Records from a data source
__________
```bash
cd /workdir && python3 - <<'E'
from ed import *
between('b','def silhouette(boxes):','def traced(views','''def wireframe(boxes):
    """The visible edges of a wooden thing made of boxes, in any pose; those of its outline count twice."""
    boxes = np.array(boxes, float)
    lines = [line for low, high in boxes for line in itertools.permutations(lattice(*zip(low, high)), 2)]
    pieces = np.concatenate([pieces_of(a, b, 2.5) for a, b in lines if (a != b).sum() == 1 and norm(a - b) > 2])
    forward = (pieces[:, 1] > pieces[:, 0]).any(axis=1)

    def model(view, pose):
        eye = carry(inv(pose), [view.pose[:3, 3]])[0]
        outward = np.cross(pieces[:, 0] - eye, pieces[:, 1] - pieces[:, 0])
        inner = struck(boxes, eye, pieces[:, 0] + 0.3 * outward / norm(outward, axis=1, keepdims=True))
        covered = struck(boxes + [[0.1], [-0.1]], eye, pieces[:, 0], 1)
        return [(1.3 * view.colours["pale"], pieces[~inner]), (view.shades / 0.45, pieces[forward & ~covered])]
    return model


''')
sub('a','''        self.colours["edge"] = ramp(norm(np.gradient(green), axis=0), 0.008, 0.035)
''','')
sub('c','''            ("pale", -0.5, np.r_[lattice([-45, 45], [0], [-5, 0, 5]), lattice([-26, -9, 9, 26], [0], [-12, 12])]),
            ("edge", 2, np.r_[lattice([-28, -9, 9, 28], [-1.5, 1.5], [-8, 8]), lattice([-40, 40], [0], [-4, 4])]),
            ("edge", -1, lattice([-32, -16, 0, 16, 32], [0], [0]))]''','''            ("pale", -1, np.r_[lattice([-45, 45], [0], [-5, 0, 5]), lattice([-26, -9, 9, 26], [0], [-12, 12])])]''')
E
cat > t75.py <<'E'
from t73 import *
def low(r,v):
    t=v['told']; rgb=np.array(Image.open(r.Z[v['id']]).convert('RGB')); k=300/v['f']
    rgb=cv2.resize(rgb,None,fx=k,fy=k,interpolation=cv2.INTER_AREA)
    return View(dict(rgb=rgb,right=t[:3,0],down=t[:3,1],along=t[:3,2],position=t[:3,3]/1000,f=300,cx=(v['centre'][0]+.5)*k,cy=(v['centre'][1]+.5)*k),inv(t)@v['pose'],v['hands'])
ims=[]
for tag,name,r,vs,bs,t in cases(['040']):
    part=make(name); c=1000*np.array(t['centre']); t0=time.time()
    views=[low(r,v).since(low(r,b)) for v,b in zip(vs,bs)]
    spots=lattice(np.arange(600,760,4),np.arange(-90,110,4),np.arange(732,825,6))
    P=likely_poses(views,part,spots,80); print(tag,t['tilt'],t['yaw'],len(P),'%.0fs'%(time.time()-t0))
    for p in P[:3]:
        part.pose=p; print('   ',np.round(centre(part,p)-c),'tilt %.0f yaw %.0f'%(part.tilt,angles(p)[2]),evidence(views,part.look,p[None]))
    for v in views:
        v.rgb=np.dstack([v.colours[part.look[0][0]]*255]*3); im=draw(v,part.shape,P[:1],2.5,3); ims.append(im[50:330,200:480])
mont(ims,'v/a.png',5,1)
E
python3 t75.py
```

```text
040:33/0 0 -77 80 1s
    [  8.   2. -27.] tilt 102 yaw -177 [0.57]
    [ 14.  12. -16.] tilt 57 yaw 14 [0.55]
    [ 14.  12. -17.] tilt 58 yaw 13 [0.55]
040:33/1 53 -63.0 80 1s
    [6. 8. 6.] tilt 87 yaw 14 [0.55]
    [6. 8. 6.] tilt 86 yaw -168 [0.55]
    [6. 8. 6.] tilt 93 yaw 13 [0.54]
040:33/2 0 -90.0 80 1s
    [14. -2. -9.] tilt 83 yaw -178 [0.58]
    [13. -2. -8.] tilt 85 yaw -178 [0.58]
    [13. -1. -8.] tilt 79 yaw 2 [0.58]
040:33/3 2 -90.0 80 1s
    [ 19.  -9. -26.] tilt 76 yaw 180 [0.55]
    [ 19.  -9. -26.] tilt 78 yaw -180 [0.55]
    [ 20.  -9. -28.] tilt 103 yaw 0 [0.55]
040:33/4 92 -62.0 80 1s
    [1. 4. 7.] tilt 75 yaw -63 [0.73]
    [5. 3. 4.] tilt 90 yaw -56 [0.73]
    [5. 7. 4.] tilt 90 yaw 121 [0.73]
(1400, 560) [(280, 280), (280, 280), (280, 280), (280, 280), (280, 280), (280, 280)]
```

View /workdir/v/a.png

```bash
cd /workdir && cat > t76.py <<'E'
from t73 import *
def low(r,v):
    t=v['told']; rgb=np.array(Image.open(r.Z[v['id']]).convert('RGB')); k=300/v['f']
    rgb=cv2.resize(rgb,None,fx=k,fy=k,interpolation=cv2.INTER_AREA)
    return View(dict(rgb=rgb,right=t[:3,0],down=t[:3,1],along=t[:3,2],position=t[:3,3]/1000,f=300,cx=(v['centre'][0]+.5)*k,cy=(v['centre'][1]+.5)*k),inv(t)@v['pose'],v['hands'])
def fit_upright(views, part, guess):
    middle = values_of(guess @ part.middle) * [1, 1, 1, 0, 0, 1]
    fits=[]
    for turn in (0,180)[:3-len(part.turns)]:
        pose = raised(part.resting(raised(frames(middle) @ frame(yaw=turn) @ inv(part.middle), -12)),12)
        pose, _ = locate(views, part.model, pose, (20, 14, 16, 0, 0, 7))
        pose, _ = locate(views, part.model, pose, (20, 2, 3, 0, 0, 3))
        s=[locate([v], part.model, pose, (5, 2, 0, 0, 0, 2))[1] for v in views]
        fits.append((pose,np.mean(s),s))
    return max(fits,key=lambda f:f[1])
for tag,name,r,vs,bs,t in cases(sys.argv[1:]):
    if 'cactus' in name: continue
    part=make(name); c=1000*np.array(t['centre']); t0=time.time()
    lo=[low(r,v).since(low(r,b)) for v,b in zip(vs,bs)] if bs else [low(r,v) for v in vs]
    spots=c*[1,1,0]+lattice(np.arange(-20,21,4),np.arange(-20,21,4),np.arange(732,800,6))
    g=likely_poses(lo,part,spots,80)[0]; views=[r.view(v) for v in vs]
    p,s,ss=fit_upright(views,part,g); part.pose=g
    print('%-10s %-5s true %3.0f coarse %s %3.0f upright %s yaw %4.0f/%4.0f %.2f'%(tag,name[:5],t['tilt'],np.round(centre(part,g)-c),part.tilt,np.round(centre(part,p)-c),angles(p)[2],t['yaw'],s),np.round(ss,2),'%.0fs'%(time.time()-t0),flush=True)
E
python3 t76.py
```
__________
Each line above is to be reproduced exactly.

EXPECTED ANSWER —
```bash
cd /workdir && python3 - <<'E'
from ed import *
between('b','def silhouette(boxes):','def traced(views','''def wireframe(boxes):
    """The visible edges of a wooden thing made of boxes, in any pose; those of its outline count twice."""
    boxes = np.array(boxes, float)
    lines = [line for low, high in boxes for line in itertools.permutations(lattice(*zip(low, high)), 2)]
    pieces = np.concatenate([pieces_of(a, b, 2.5) for a, b in lines if (a != b).sum() == 1 and norm(a - b) > 2])
    forward = (pieces[:, 1] > pieces[:, 0]).any(axis=1)

    def model(view, pose):
        eye = carry(inv(pose), [view.pose[:3, 3]])[0]
        outward = np.cross(pieces[:, 0] - eye, pieces[:, 1] - pieces[:, 0])
        inner = struck(boxes, eye, pieces[:, 0] + 0.3 * outward / norm(outward, axis=1, keepdims=True))
        covered = struck(boxes + [[0.1], [-0.1]], eye, pieces[:, 0], 1)
        return [(1.3 * view.colours["pale"], pieces[~inner]), (view.shades / 0.45, pieces[forward & ~covered])]
    return model


''')
sub('a','''        self.colours["edge"] = ramp(norm(np.gradient(green), axis=0), 0.008, 0.035)
''','')
sub('c','''            ("pale", -0.5, np.r_[lattice([-45, 45], [0], [-5, 0, 5]), lattice([-26, -9, 9, 26], [0], [-12, 12])]),
            ("edge", 2, np.r_[lattice([-28, -9, 9, 28], [-1.5, 1.5], [-8, 8]), lattice([-40, 40], [0], [-4, 4])]),
            ("edge", -1, lattice([-32, -16, 0, 16, 32], [0], [0]))]''','''            ("pale", -1, np.r_[lattice([-45, 45], [0], [-5, 0, 5]), lattice([-26, -9, 9, 26], [0], [-12, 12])])]''')
E
cat > t75.py <<'E'
from t73 import *
def low(r,v):
    t=v['told']; rgb=np.array(Image.open(r.Z[v['id']]).convert('RGB')); k=300/v['f']
    rgb=cv2.resize(rgb,None,fx=k,fy=k,interpolation=cv2.INTER_AREA)
    return View(dict(rgb=rgb,right=t[:3,0],down=t[:3,1],along=t[:3,2],position=t[:3,3]/1000,f=300,cx=(v['centre'][0]+.5)*k,cy=(v['centre'][1]+.5)*k),inv(t)@v['pose'],v['hands'])
ims=[]
for tag,name,r,vs,bs,t in cases(['040']):
    part=make(name); c=1000*np.array(t['centre']); t0=time.time()
    views=[low(r,v).since(low(r,b)) for v,b in zip(vs,bs)]
    spots=lattice(np.arange(600,760,4),np.arange(-90,110,4),np.arange(732,825,6))
    P=likely_poses(views,part,spots,80); print(tag,t['tilt'],t['yaw'],len(P),'%.0fs'%(time.time()-t0))
    for p in P[:3]:
        part.pose=p; print('   ',np.round(centre(part,p)-c),'tilt %.0f yaw %.0f'%(part.tilt,angles(p)[2]),evidence(views,part.look,p[None]))
    for v in views:
        v.rgb=np.dstack([v.colours[part.look[0][0]]*255]*3); im=draw(v,part.shape,P[:1],2.5,3); ims.append(im[50:330,200:480])
mont(ims,'v/a.png',5,1)
E
python3 t75.py
```

```text
040:33/0 0 -77 80 1s
    [  8.   2. -27.] tilt 102 yaw -177 [0.57]
    [ 14.  12. -16.] tilt 57 yaw 14 [0.55]
    [ 14.  12. -17.] tilt 58 yaw 13 [0.55]
040:33/1 53 -63.0 80 1s
    [6. 8. 6.] tilt 87 yaw 14 [0.55]
    [6. 8. 6.] tilt 86 yaw -168 [0.55]
    [6. 8. 6.] tilt 93 yaw 13 [0.54]
040:33/2 0 -90.0 80 1s
    [14. -2. -9.] tilt 83 yaw -178 [0.58]
    [13. -2. -8.] tilt 85 yaw -178 [0.58]
    [13. -1. -8.] tilt 79 yaw 2 [0.58]
040:33/3 2 -90.0 80 1s
    [ 19.  -9. -26.] tilt 76 yaw 180 [0.55]
    [ 19.  -9. -26.] tilt 78 yaw -180 [0.55]
    [ 20.  -9. -28.] tilt 103 yaw 0 [0.55]
040:33/4 92 -62.0 80 1s
    [1. 4. 7.] tilt 75 yaw -63 [0.73]
    [5. 3. 4.] tilt 90 yaw -56 [0.73]
    [5. 7. 4.] tilt 90 yaw 121 [0.73]
(1400, 560) [(280, 280), (280, 280), (280, 280), (280, 280), (280, 280), (280, 280)]
```

View /workdir/v/a.png

```bash
cd /workdir && cat > t76.py <<'E'
from t73 import *
def low(r,v):
    t=v['told']; rgb=np.array(Image.open(r.Z[v['id']]).convert('RGB')); k=300/v['f']
    rgb=cv2.resize(rgb,None,fx=k,fy=k,interpolation=cv2.INTER_AREA)
    return View(dict(rgb=rgb,right=t[:3,0],down=t[:3,1],along=t[:3,2],position=t[:3,3]/1000,f=300,cx=(v['centre'][0]+.5)*k,cy=(v['centre'][1]+.5)*k),inv(t)@v['pose'],v['hands'])
def fit_upright(views, part, guess):
    middle = values_of(guess @ part.middle) * [1, 1, 1, 0, 0, 1]
    fits=[]
    for turn in (0,180)[:3-len(part.turns)]:
        pose = raised(part.resting(raised(frames(middle) @ frame(yaw=turn) @ inv(part.middle), -12)),12)
        pose, _ = locate(views, part.model, pose, (20, 14, 16, 0, 0, 7))
        pose, _ = locate(views, part.model, pose, (20, 2, 3, 0, 0, 3))
        s=[locate([v], part.model, pose, (5, 2, 0, 0, 0, 2))[1] for v in views]
        fits.append((pose,np.mean(s),s))
    return max(fits,key=lambda f:f[1])
for tag,name,r,vs,bs,t in cases(sys.argv[1:]):
    if 'cactus' in name: continue
    part=make(name); c=1000*np.array(t['centre']); t0=time.time()
    lo=[low(r,v).since(low(r,b)) for v,b in zip(vs,bs)] if bs else [low(r,v) for v in vs]
    spots=c*[1,1,0]+lattice(np.arange(-20,21,4),np.arange(-20,21,4),np.arange(732,800,6))
    g=likely_poses(lo,part,spots,80)[0]; views=[r.view(v) for v in vs]
    p,s,ss=fit_upright(views,part,g); part.pose=g
    print('%-10s %-5s true %3.0f coarse %s %3.0f upright %s yaw %4.0f/%4.0f %.2f'%(tag,name[:5],t['tilt'],np.round(centre(part,g)-c),part.tilt,np.round(centre(part,p)-c),angles(p)[2],t['yaw'],s),np.round(ss,2),'%.0fs'%(time.time()-t0),flush=True)
E
python3 t76.py
```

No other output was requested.